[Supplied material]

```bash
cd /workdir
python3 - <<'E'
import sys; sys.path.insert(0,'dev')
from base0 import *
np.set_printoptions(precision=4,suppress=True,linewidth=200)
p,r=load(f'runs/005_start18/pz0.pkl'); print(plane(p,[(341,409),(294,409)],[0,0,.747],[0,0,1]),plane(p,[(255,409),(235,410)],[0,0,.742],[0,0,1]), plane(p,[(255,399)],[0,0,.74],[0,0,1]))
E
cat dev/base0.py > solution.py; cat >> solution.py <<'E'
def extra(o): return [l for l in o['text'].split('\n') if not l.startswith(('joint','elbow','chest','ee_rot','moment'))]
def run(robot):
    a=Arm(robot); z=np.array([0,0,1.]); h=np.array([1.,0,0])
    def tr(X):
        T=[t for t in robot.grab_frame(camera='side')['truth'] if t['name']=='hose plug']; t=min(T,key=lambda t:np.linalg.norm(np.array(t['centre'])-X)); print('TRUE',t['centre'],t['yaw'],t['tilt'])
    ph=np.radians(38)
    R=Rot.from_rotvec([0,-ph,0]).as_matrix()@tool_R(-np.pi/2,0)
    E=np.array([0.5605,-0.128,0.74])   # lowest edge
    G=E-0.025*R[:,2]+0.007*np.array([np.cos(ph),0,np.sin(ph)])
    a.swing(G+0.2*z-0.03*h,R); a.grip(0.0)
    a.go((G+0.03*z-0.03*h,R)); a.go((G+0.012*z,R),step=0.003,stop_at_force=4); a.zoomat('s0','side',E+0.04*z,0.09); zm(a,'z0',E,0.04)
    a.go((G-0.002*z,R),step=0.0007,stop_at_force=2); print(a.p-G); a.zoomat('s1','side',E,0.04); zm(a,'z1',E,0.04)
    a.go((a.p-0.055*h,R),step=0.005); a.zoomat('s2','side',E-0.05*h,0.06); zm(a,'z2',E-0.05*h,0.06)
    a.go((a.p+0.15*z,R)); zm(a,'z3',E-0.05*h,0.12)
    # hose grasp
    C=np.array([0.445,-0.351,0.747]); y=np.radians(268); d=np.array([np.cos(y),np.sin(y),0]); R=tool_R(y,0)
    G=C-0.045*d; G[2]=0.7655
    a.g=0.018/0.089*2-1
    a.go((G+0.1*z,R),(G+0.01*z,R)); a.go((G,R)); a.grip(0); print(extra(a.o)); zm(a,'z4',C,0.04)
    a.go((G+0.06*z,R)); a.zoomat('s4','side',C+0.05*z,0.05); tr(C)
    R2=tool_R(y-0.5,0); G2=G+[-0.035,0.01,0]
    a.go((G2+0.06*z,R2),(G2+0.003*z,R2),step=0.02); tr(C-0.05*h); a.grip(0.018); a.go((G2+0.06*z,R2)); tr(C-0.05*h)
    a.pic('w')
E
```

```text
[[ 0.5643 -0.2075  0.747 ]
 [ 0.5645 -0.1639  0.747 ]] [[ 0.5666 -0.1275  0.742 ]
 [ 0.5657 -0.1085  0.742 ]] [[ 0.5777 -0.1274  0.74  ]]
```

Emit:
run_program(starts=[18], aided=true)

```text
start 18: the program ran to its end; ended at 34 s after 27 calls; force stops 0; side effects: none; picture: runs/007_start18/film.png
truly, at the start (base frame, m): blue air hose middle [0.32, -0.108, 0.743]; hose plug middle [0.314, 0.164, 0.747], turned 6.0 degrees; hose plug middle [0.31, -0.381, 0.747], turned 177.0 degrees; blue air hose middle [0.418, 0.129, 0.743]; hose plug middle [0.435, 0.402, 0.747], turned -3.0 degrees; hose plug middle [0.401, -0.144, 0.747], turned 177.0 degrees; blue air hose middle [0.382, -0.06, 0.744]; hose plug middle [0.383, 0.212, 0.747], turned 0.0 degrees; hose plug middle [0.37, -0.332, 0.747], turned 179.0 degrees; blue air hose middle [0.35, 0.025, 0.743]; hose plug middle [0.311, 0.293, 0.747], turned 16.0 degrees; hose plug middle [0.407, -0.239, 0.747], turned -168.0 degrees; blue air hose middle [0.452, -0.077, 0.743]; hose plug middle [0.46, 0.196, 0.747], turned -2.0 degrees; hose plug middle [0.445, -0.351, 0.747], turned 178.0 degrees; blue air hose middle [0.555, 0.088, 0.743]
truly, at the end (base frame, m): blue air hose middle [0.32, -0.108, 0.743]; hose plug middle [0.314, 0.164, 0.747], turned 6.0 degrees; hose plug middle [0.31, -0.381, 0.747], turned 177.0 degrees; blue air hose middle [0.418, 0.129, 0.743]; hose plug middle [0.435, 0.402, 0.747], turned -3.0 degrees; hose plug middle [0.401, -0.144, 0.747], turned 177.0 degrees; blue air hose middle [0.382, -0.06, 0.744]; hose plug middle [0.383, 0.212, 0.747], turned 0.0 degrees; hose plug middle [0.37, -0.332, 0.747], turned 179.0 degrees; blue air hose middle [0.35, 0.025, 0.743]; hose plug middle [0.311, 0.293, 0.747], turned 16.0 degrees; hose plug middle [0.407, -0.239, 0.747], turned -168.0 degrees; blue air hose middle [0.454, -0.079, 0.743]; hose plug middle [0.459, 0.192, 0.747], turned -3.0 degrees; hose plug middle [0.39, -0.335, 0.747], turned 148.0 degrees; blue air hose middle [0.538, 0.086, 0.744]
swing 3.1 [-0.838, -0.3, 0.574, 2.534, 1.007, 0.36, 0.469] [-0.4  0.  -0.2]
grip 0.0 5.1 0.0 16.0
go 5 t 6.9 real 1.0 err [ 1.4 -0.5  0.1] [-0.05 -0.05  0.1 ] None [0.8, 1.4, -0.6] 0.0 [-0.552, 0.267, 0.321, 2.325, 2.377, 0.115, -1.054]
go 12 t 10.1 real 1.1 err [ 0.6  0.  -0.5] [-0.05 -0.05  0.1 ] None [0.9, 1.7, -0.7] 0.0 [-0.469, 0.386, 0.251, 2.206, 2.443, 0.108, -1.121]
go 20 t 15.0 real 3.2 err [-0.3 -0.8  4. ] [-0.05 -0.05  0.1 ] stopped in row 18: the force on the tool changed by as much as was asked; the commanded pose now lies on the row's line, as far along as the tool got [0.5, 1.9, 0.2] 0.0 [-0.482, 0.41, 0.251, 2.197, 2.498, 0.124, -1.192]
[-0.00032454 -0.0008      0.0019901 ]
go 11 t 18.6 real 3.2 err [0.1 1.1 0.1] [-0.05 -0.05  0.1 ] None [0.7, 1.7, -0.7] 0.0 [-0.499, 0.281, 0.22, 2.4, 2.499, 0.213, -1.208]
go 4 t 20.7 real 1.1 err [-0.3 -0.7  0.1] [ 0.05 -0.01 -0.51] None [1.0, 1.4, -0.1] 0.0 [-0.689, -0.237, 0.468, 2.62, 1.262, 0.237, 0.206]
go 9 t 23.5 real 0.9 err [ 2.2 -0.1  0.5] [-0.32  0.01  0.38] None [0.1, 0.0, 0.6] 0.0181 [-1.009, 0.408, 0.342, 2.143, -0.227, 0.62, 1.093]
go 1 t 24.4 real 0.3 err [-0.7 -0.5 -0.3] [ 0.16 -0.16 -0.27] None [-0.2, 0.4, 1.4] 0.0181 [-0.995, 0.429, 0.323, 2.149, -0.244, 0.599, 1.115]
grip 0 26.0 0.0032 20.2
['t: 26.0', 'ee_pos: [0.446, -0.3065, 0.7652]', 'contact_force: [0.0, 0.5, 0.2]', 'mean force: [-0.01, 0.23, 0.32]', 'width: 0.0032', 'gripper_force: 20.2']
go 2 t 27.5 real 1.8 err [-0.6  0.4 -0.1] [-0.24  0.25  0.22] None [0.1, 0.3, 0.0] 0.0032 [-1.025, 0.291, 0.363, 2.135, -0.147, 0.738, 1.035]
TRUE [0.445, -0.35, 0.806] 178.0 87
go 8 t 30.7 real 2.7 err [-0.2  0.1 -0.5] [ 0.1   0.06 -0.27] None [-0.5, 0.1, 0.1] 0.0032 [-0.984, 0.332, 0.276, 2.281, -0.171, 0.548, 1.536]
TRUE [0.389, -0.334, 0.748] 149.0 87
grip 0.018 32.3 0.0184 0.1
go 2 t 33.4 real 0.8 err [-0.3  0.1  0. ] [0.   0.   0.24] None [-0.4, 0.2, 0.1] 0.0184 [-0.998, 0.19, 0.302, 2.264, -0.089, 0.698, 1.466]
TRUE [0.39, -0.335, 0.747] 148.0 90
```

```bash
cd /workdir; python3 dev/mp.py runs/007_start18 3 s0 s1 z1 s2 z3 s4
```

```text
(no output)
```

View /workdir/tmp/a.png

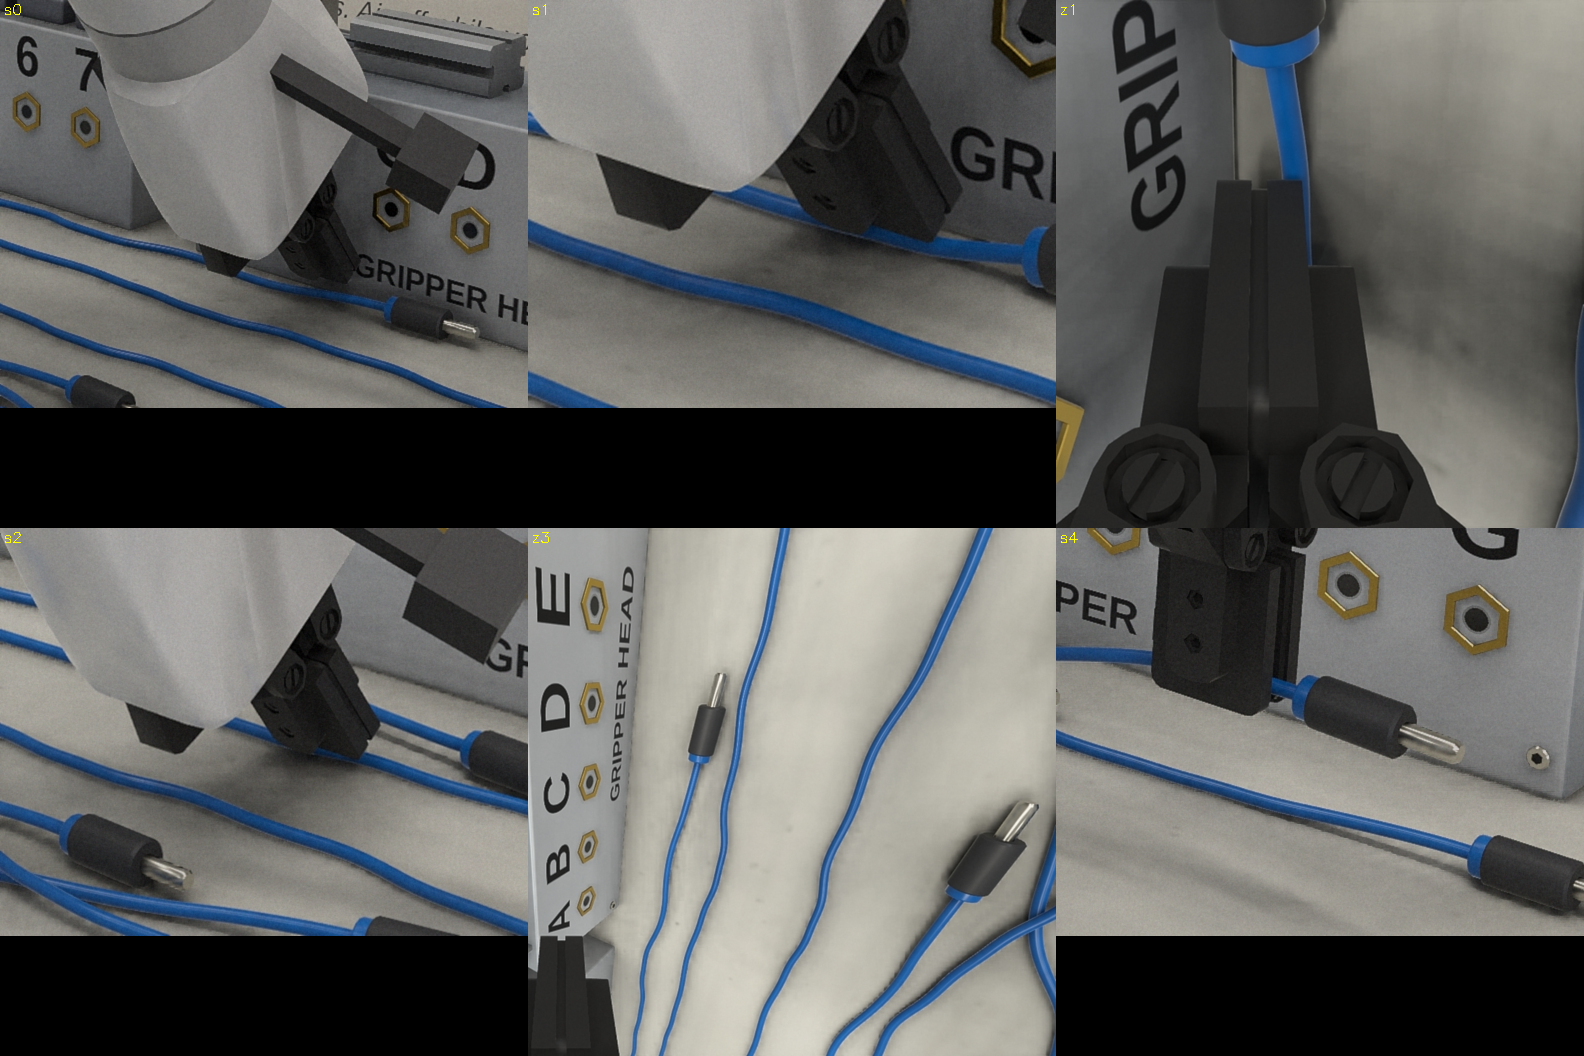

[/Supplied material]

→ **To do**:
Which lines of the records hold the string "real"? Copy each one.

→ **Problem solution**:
go 5 t 6.9 real 1.0 err [ 1.4 -0.5  0.1] [-0.05 -0.05  0.1 ] None [0.8, 1.4, -0.6] 0.0 [-0.552, 0.267, 0.321, 2.325, 2.377, 0.115, -1.054]
go 12 t 10.1 real 1.1 err [ 0.6  0.  -0.5] [-0.05 -0.05  0.1 ] None [0.9, 1.7, -0.7] 0.0 [-0.469, 0.386, 0.251, 2.206, 2.443, 0.108, -1.121]
go 20 t 15.0 real 3.2 err [-0.3 -0.8  4. ] [-0.05 -0.05  0.1 ] stopped in row 18: the force on the tool changed by as much as was asked; the commanded pose now lies on the row's line, as far along as the tool got [0.5, 1.9, 0.2] 0.0 [-0.482, 0.41, 0.251, 2.197, 2.498, 0.124, -1.192]
go 11 t 18.6 real 3.2 err [0.1 1.1 0.1] [-0.05 -0.05  0.1 ] None [0.7, 1.7, -0.7] 0.0 [-0.499, 0.281, 0.22, 2.4, 2.499, 0.213, -1.208]
go 4 t 20.7 real 1.1 err [-0.3 -0.7  0.1] [ 0.05 -0.01 -0.51] None [1.0, 1.4, -0.1] 0.0 [-0.689, -0.237, 0.468, 2.62, 1.262, 0.237, 0.206]
go 9 t 23.5 real 0.9 err [ 2.2 -0.1  0.5] [-0.32  0.01  0.38] None [0.1, 0.0, 0.6] 0.0181 [-1.009, 0.408, 0.342, 2.143, -0.227, 0.62, 1.093]
go 1 t 24.4 real 0.3 err [-0.7 -0.5 -0.3] [ 0.16 -0.16 -0.27] None [-0.2, 0.4, 1.4] 0.0181 [-0.995, 0.429, 0.323, 2.149, -0.244, 0.599, 1.115]
go 2 t 27.5 real 1.8 err [-0.6  0.4 -0.1] [-0.24  0.25  0.22] None [0.1, 0.3, 0.0] 0.0032 [-1.025, 0.291, 0.363, 2.135, -0.147, 0.738, 1.035]
go 8 t 30.7 real 2.7 err [-0.2  0.1 -0.5] [ 0.1   0.06 -0.27] None [-0.5, 0.1, 0.1] 0.0032 [-0.984, 0.332, 0.276, 2.281, -0.171, 0.548, 1.536]
go 2 t 33.4 real 0.8 err [-0.3  0.1  0. ] [0.   0.   0.24] None [-0.4, 0.2, 0.1] 0.0184 [-0.998, 0.19, 0.302, 2.264, -0.089, 0.698, 1.466]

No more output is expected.